自分の道を極めていくと、本当に自分に足りないものを見つけることができます。すると、自分の苦手なことや嫌いなことを克服している人へのリスペクトが生まれ、素直に教えを乞うことができるようになり、自らの知識を最大限に広げられるのです。先行きが見通しにくい時代ですが、事業投資やM&Aなどで困難な決断をするときでも、己の不得手を自覚して他者を尊重できれば、道は拓けるのではないでしょうか。
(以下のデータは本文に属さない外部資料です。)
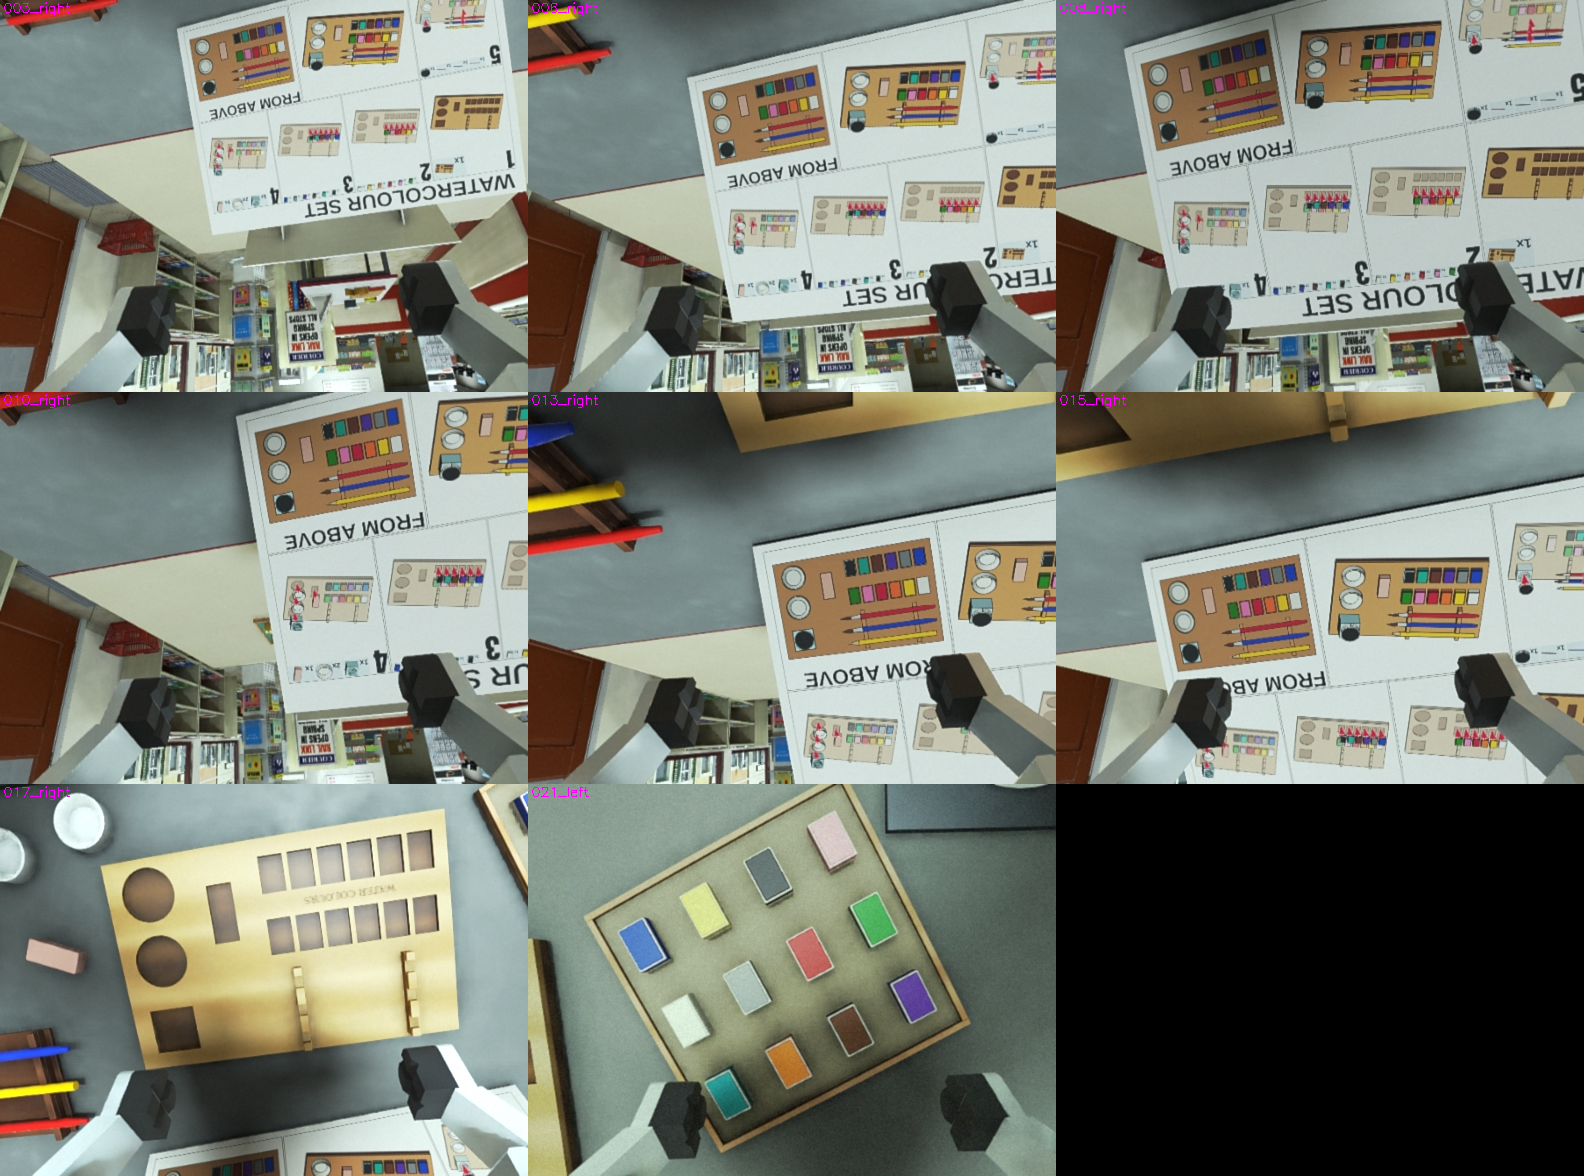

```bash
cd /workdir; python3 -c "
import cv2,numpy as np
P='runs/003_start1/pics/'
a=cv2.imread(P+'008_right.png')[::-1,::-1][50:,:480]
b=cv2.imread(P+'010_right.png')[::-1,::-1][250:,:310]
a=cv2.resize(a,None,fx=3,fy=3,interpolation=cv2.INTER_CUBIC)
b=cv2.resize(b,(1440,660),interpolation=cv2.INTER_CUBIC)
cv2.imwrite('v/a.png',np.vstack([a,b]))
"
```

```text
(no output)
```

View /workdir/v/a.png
毎週月曜日に更新している本コラムでは、一般社団法人数理暦学協会の代表理事 山脇史瑞氏のナビゲートでビジネスの指針となる東洋思想の先人たちの言葉をお伝えして参ります。
避嫌者、皆内不足也
(嫌を避ける者は、皆内足らざるなり)
近思録 朱熹
人は、自信がないことに対して、好き嫌いの問題に転化してしまい、
「嫌だから…」「苦手だから…」と、自らを納得させて回避しようとする。
しかし、この回避をし続ける限り、いつまで経っても、物足りない仕事しかできない。
近思録は、中国・宋代の朱熹が、北宋の儒学者4名の著書から抜粋して編纂したいわゆる朱子学(儒教)の入門書です。このあとに、「四書」、「五経」と読み進める流れは多くの企業経営者に影響を与えており、90歳を過ぎた晩年まで日本各地に多くの企業や銀行などを興した澁澤栄一翁もこの儒教教育を経営哲学の基礎にしています。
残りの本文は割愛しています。